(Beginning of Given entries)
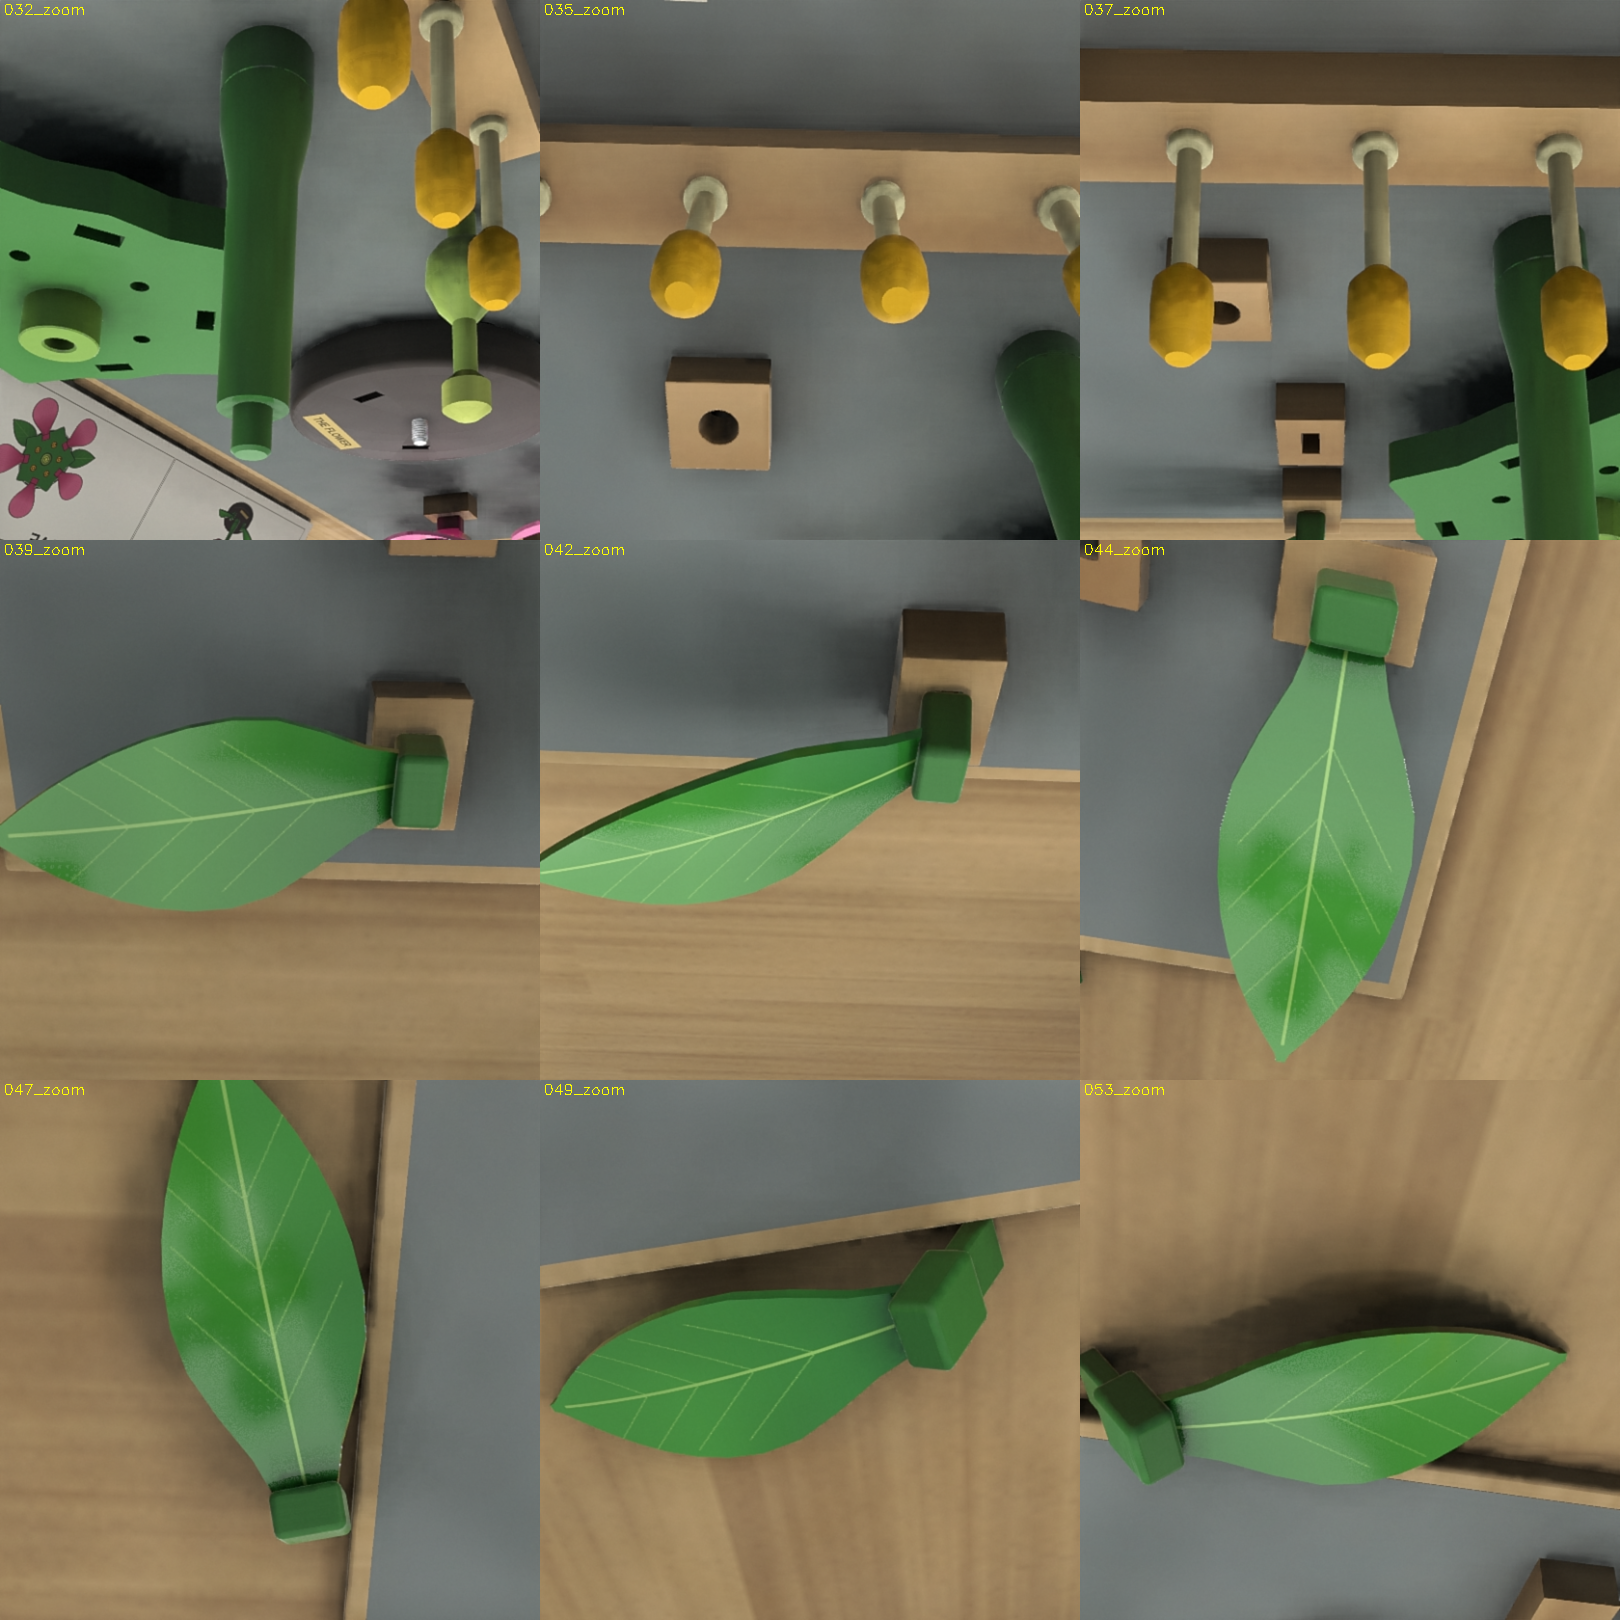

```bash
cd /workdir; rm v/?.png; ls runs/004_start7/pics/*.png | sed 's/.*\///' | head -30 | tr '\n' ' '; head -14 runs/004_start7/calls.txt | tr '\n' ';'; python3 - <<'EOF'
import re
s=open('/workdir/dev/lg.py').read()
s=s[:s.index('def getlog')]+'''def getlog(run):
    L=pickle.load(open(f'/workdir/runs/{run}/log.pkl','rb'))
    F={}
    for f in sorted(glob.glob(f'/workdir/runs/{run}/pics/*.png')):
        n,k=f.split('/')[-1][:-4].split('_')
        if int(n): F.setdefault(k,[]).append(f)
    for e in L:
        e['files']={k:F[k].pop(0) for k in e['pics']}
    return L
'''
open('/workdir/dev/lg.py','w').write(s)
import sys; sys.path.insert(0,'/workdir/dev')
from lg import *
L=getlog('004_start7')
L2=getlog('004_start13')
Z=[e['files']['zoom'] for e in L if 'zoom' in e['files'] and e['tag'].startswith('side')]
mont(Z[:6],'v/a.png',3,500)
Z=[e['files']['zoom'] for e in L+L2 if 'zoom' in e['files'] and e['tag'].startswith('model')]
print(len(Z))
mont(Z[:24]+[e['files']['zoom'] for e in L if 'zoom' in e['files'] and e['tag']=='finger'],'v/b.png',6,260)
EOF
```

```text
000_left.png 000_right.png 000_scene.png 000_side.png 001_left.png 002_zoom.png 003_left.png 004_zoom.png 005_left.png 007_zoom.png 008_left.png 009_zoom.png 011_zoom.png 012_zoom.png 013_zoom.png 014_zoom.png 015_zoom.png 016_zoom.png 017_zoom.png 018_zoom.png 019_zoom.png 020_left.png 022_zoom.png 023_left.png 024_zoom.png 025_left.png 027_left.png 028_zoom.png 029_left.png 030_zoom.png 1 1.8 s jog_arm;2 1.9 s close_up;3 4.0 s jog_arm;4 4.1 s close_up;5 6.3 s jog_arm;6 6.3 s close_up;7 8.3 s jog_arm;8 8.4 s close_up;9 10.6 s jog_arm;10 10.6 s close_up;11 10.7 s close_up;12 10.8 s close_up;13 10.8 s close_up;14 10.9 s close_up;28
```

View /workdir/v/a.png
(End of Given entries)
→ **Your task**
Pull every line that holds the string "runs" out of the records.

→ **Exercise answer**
cd /workdir; rm v/?.png; ls runs/004_start7/pics/*.png | sed 's/.*\///' | head -30 | tr '\n' ' '; head -14 runs/004_start7/calls.txt | tr '\n' ';'; python3 - <<'EOF'
    L=pickle.load(open(f'/workdir/runs/{run}/log.pkl','rb'))
    for f in sorted(glob.glob(f'/workdir/runs/{run}/pics/*.png')):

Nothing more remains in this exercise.